As a conclusion, I would say that this is a brilliant example of how good intentions can lead to a bad impact. Yes, we need science and a scientific approach. But stuttering is so complex (due to its neurobiological and biopsychosocial nature) that a commonly used scientific approaches to intervention such as random control trials are like minefields of statistics, biases, and more. In my experience, no professional stuttering expert has the statistical, mathematical, and scientific mind in combination with good funding and a control of the experimental subjects necessary to conduct these trials rigorously. So necessarily, the results look good but they are hollow. And the results to the clinicians, politicians, and public good enough to make a political choice. I think they do not.

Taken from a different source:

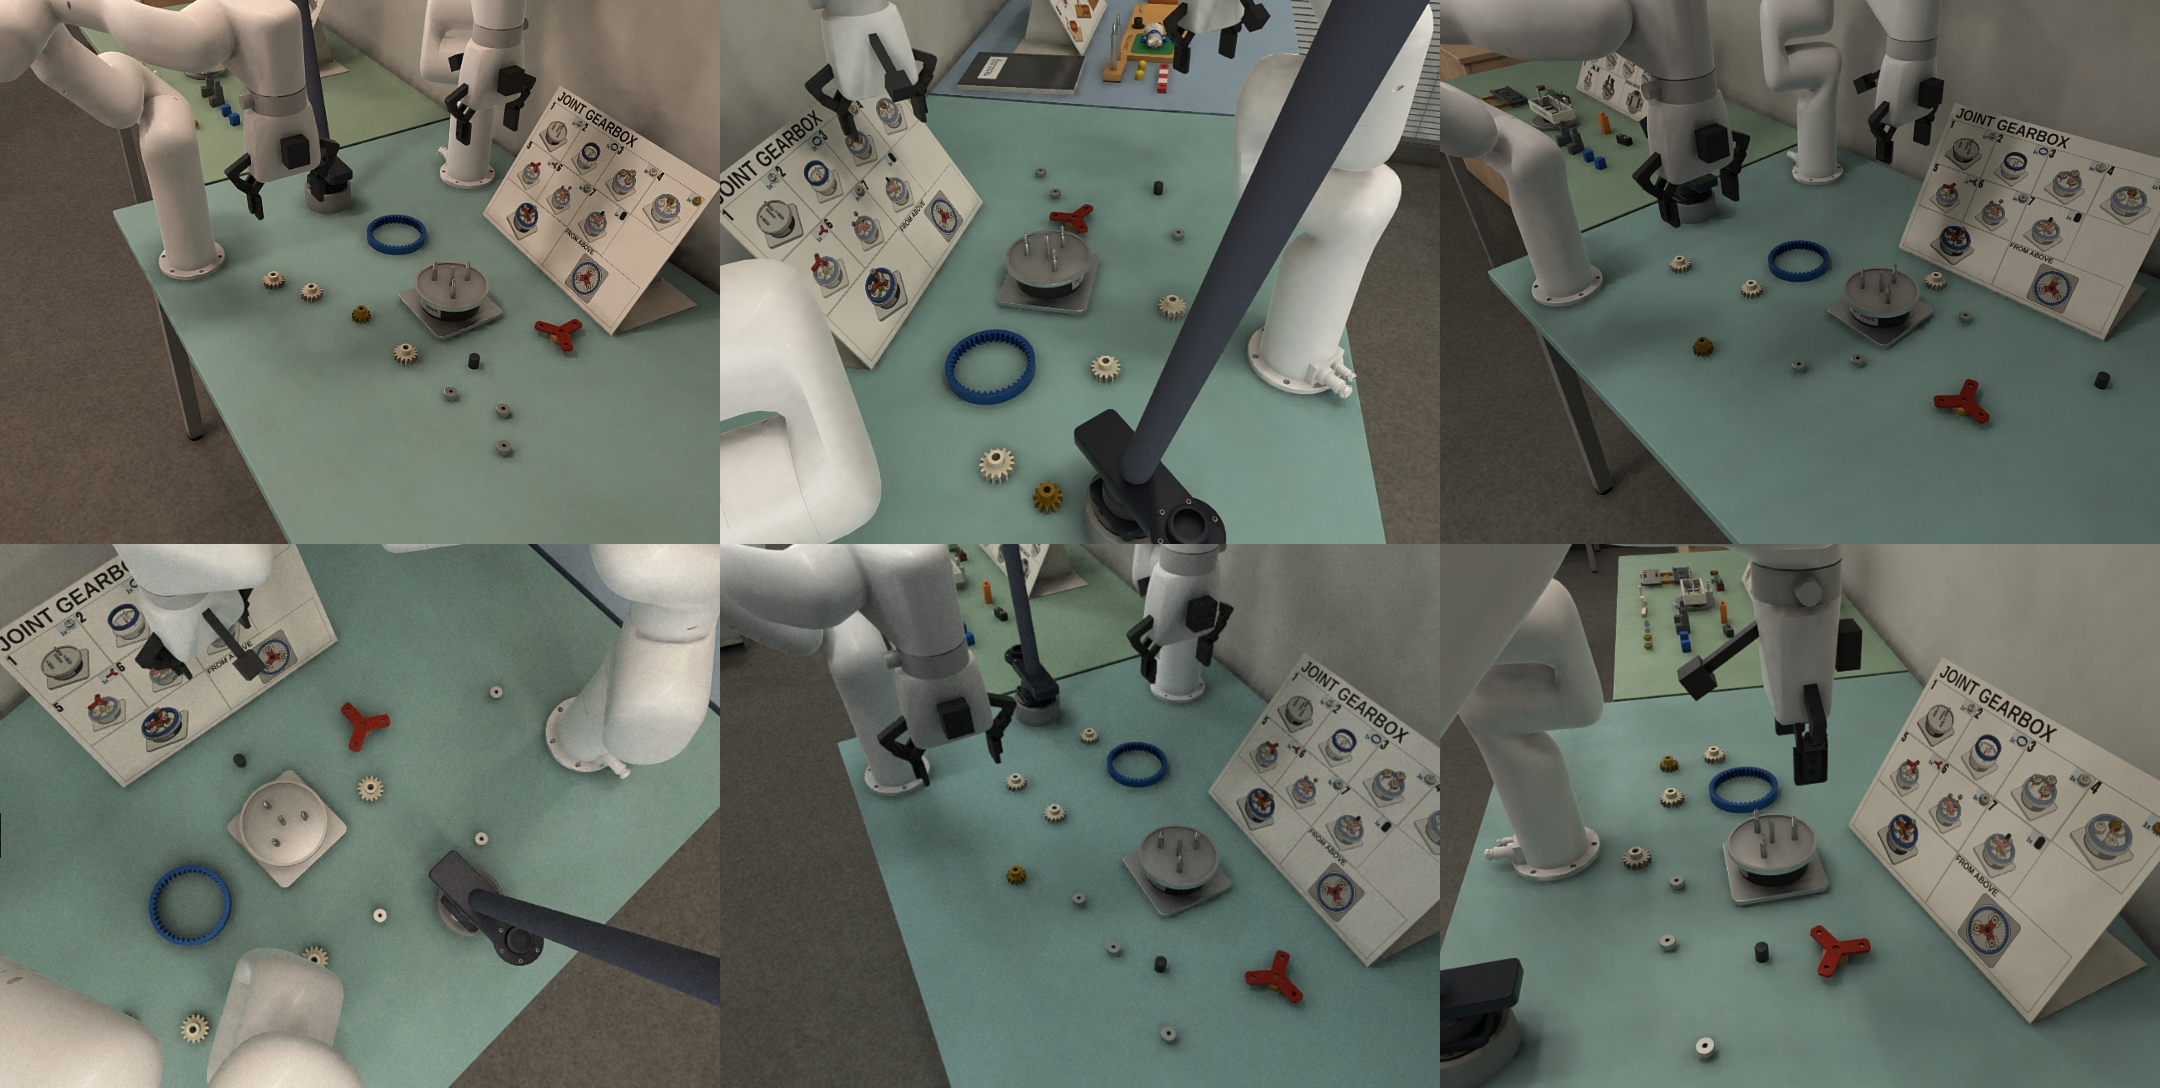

So I say: Let us educate clinicians to become expert on stuttering and let them decide what they want to use. They need to feel comfortable to be focused and motivated to treat children.

6 comments:

Jill Saunders said...

Dr. Weidig,
I do not support the petition because they shouldn't be the ones deciding how people get treatment. You also said you do not agree with it, so what do you mean by saying that you support them as a matter of principle?

Tom Weidig said...

>> I do not support the petition because they shouldn't be the ones deciding how people get treatment.

But how else should decide? Should you decide that only one treatment is valid?


>> You also said you do not agree with it, so what do you mean by saying that you support them as a matter of principle?

I said I do not agree that "other studies have shown that other treatment approaches are effective." I hold the belief that no treatment has been shown clearly effective and clearly better than any other treatment. Therefore, I am against choosing only Lidcombe as a treatment option.

Brooke Leiman said...

Jill- I believe you misread what Tom wrote. He supports Craig's petition against SPA's proposal. He went on to say he didn't agree with everything Craig stated but that he supports him on a matter of principle. I think you were interpreting it as if he was supporting the SPA proposal, which I do not believe is the case.

Tom Weidig said...

@Brooke: Yes, that's correct. I support the petition because I believe that no one treatment approach has shown to be significantly better than another one. However, I also did say that the petition assumes that early childhood intervention treatment is very effective, which I believe has not been clearly proven.

Anonymous said...

Great post. Love your informative and honest posts - please post more

Anonymous said...

Mr. Weidig -

I must disagree with you. Dr. Scott Yaruss is a giant in the area of stuttering; his research and efficacy are indisputable.

You should speak with him before you discredit him.